ITM Trading, Released on 1/9/25
“The stock market is in bubble territory… and that signals danger,” warns Steve Hanke, a renowned economist and professor of Applied Economics at Johns Hopkins University. In this episode of the 2025 Outlook Series, Hanke sits down with Daniela Cambone to discuss the global economy, trade policies, and the key risks shaping the year ahead. Prof. Hanke predicts a significant slowdown in the U.S. economy in 2025, citing the contraction of the money supply and the pace at which it grew as key factors. He also critiques President-elect Donald Trump’s mercantilist trade policies, arguing that viewing trade as a “zero-sum game” will ultimately harm the U.S. economy. “It’s immoral for the government to be interfering with you and I who are voluntarily agreeing to you sell,” he states. Turning his attention to Europe, Hanke highlights serious concerns about Germany’s faltering economy, calling it “in the tank big time” and cautioning about its potential to destabilize the broader European economy.
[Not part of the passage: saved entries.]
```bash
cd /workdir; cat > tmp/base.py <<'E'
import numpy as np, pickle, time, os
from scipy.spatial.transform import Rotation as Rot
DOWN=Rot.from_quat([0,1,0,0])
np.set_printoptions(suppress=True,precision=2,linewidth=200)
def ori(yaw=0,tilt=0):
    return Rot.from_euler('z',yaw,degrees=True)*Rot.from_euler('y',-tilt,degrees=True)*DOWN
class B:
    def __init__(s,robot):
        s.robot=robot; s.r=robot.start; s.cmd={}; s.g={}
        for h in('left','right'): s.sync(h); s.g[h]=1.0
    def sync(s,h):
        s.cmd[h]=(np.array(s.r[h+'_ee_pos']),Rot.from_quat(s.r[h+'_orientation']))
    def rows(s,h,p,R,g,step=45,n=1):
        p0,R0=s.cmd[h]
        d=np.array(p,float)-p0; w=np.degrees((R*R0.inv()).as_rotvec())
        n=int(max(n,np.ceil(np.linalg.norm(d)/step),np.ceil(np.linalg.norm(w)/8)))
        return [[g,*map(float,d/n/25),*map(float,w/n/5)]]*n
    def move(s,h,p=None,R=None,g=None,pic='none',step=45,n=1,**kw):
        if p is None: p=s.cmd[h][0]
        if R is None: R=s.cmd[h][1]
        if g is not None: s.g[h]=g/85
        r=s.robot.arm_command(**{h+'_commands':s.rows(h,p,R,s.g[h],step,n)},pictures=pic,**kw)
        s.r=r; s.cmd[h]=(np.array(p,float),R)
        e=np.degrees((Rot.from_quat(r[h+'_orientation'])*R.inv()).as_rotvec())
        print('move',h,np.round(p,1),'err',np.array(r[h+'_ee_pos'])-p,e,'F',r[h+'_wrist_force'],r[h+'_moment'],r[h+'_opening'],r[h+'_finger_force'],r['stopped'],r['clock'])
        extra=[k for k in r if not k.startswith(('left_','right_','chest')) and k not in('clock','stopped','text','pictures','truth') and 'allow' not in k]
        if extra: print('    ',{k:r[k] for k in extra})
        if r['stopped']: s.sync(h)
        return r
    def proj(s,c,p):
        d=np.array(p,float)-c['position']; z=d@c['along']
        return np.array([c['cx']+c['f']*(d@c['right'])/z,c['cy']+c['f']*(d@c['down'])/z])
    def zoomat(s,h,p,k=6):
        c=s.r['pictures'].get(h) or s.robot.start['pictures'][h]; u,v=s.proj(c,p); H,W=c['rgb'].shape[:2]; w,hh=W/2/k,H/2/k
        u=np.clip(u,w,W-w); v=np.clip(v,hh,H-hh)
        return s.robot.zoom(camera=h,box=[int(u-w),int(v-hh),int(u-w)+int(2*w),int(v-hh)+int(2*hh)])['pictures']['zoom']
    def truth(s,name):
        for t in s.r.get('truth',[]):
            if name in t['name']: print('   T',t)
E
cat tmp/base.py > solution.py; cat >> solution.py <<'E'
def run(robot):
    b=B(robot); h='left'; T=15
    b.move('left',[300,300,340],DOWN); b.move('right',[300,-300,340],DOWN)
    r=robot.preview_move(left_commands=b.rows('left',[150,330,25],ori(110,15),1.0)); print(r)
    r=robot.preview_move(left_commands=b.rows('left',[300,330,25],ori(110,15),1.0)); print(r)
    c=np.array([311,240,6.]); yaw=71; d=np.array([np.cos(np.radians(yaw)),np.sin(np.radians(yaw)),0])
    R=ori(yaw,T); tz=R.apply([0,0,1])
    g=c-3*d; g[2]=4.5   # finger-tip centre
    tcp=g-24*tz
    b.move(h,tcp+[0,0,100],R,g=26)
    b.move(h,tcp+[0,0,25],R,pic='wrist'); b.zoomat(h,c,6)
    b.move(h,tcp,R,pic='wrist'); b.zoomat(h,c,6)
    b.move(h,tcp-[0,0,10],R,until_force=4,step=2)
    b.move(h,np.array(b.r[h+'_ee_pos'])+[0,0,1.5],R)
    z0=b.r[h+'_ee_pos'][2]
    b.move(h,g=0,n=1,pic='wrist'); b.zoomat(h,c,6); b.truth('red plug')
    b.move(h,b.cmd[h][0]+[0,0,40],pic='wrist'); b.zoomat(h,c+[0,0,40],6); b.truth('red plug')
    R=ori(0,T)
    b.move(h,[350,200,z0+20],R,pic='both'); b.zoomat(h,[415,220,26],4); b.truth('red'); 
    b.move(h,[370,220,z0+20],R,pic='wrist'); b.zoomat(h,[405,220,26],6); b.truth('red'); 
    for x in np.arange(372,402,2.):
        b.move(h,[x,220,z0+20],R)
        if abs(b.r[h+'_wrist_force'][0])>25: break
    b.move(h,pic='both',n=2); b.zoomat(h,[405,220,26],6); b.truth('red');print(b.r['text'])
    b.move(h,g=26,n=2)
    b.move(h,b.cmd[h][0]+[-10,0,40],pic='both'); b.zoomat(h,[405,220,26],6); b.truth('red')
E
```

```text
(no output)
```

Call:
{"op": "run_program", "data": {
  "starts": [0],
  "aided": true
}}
0:00 U.S. economic slowdown
6:42 Recession
9:39 Tariffs
15:05 Trump’s trade policy
18:10 Trudeau
18:40 Enhancing government efficiency
25:05 The issues in the EU
30:51 Italy’s SpaceX security deal
35:35 Red flags for 2025
Steve Hanke is an American applied economist at the Johns Hopkins University in Baltimore, Maryland. He is also a senior fellow and director of the Troubled Currencies Project at the libertarian Cato Institute in Washington, DC, and co-director of the Johns Hopkins University’s Institute for Applied Economics, Global Health, and the Study of Business Enterprise in Baltimore, Maryland. Hanke is known for his work as a currency reformer in emerging-market countries. He was a senior economist with President Ronald Reagan’s Council of Economic Advisers from 1981 to 1982, and has served as an adviser to heads of state in countries throughout Asia, South America, Europe, and the Middle East. He is also known for his work on currency boards, dollarization, hyperinflation, water pricing and demand, benefit-cost analysis, privatization, and other topics in applied economics. Hanke has written extensively as a columnist for Forbes magazine and other publications. He is also a currency and commodity trader.